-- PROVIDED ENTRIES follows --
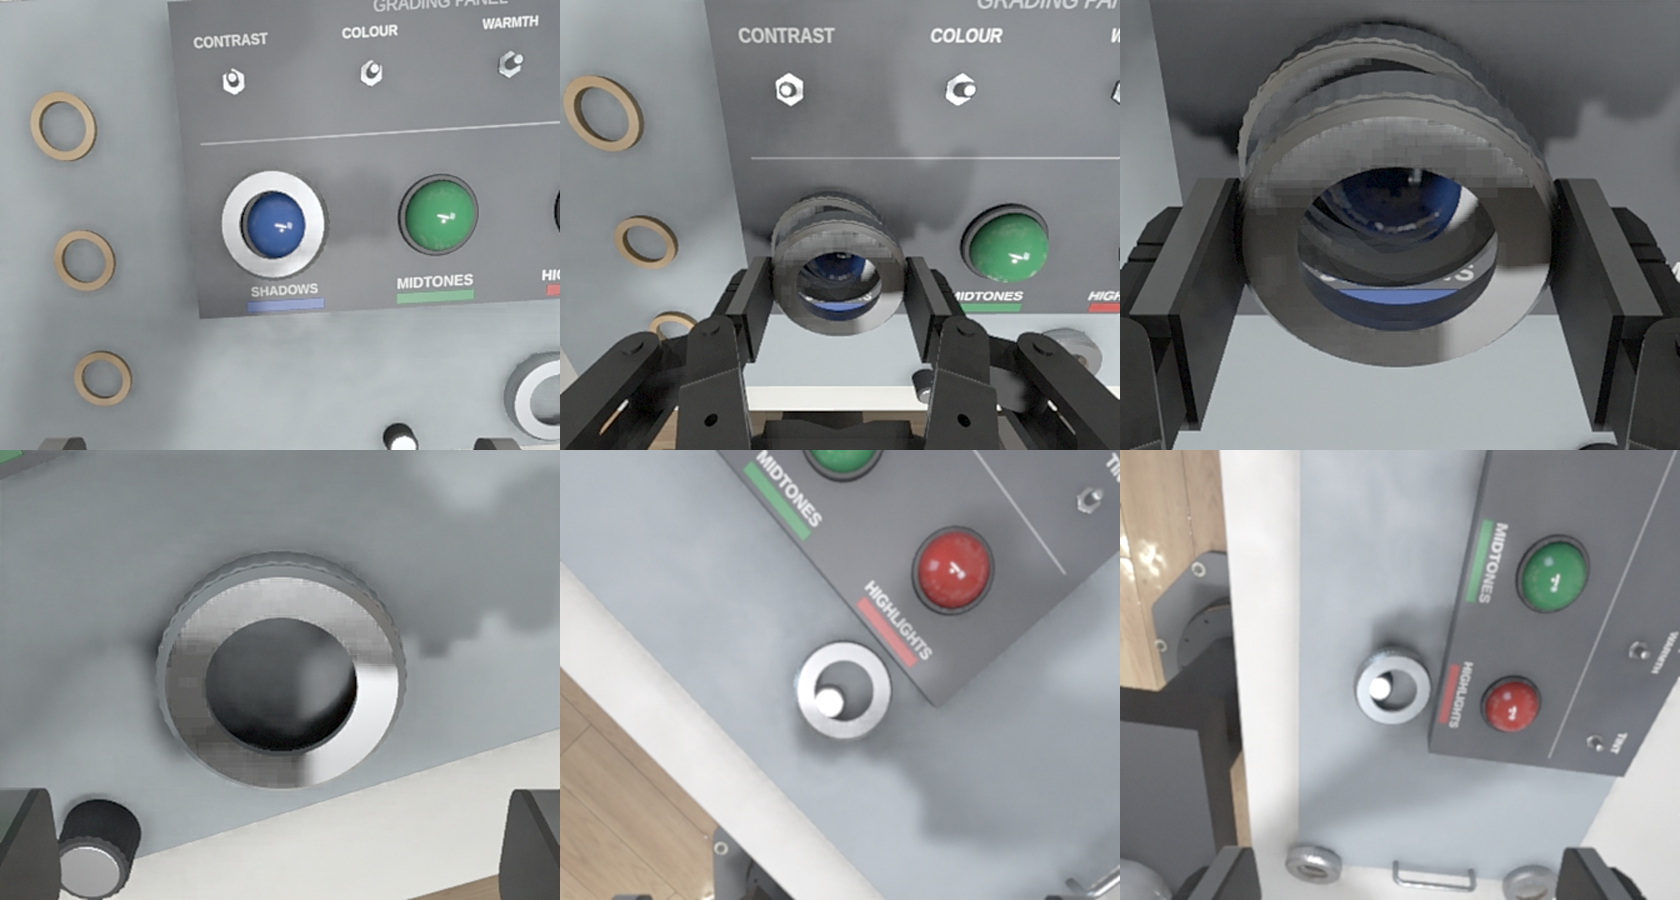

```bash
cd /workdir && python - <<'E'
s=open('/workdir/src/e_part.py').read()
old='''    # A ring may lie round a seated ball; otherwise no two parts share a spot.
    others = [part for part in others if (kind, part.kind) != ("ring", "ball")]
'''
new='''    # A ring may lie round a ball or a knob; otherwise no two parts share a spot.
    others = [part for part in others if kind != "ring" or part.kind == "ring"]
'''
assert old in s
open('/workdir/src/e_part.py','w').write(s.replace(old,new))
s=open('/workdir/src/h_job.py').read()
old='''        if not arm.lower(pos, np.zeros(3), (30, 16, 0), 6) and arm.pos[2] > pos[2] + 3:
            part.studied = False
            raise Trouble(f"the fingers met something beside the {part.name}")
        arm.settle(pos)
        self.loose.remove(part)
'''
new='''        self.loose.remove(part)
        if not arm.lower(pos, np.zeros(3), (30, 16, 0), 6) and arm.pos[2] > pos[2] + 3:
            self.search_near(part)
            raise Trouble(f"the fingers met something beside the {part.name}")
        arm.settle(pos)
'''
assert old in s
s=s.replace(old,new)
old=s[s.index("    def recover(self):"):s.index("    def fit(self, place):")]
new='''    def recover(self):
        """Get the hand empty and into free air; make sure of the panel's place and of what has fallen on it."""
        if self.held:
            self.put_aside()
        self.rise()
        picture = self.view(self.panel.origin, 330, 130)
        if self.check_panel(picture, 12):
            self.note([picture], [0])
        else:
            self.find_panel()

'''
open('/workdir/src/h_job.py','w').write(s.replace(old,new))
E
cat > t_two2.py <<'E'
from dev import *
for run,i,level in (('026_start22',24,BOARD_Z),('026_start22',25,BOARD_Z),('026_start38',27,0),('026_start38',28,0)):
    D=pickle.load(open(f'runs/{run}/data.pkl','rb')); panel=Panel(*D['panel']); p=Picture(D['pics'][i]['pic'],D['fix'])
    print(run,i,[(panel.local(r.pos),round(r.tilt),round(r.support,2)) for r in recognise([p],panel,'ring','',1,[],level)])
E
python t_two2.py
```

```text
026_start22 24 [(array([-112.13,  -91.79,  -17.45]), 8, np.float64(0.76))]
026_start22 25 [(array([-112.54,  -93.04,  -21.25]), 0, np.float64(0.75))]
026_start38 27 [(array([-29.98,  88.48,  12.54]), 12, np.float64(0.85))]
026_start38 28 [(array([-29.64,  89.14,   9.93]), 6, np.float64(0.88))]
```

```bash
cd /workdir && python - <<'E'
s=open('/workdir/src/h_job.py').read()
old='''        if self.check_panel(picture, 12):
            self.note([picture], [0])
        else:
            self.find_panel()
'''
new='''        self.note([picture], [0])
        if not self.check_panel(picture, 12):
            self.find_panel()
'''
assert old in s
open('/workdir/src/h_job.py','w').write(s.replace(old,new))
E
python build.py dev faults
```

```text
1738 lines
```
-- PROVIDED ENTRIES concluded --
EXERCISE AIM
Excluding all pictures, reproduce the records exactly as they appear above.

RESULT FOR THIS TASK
```bash
cd /workdir && python - <<'E'
s=open('/workdir/src/e_part.py').read()
old='''    # A ring may lie round a seated ball; otherwise no two parts share a spot.
    others = [part for part in others if (kind, part.kind) != ("ring", "ball")]
'''
new='''    # A ring may lie round a ball or a knob; otherwise no two parts share a spot.
    others = [part for part in others if kind != "ring" or part.kind == "ring"]
'''
assert old in s
open('/workdir/src/e_part.py','w').write(s.replace(old,new))
s=open('/workdir/src/h_job.py').read()
old='''        if not arm.lower(pos, np.zeros(3), (30, 16, 0), 6) and arm.pos[2] > pos[2] + 3:
            part.studied = False
            raise Trouble(f"the fingers met something beside the {part.name}")
        arm.settle(pos)
        self.loose.remove(part)
'''
new='''        self.loose.remove(part)
        if not arm.lower(pos, np.zeros(3), (30, 16, 0), 6) and arm.pos[2] > pos[2] + 3:
            self.search_near(part)
            raise Trouble(f"the fingers met something beside the {part.name}")
        arm.settle(pos)
'''
assert old in s
s=s.replace(old,new)
old=s[s.index("    def recover(self):"):s.index("    def fit(self, place):")]
new='''    def recover(self):
        """Get the hand empty and into free air; make sure of the panel's place and of what has fallen on it."""
        if self.held:
            self.put_aside()
        self.rise()
        picture = self.view(self.panel.origin, 330, 130)
        if self.check_panel(picture, 12):
            self.note([picture], [0])
        else:
            self.find_panel()

'''
open('/workdir/src/h_job.py','w').write(s.replace(old,new))
E
cat > t_two2.py <<'E'
from dev import *
for run,i,level in (('026_start22',24,BOARD_Z),('026_start22',25,BOARD_Z),('026_start38',27,0),('026_start38',28,0)):
    D=pickle.load(open(f'runs/{run}/data.pkl','rb')); panel=Panel(*D['panel']); p=Picture(D['pics'][i]['pic'],D['fix'])
    print(run,i,[(panel.local(r.pos),round(r.tilt),round(r.support,2)) for r in recognise([p],panel,'ring','',1,[],level)])
E
python t_two2.py
```

```text
026_start22 24 [(array([-112.13,  -91.79,  -17.45]), 8, np.float64(0.76))]
026_start22 25 [(array([-112.54,  -93.04,  -21.25]), 0, np.float64(0.75))]
026_start38 27 [(array([-29.98,  88.48,  12.54]), 12, np.float64(0.85))]
026_start38 28 [(array([-29.64,  89.14,   9.93]), 6, np.float64(0.88))]
```

```bash
cd /workdir && python - <<'E'
s=open('/workdir/src/h_job.py').read()
old='''        if self.check_panel(picture, 12):
            self.note([picture], [0])
        else:
            self.find_panel()
'''
new='''        self.note([picture], [0])
        if not self.check_panel(picture, 12):
            self.find_panel()
'''
assert old in s
open('/workdir/src/h_job.py','w').write(s.replace(old,new))
E
python build.py dev faults
```

```text
1738 lines
```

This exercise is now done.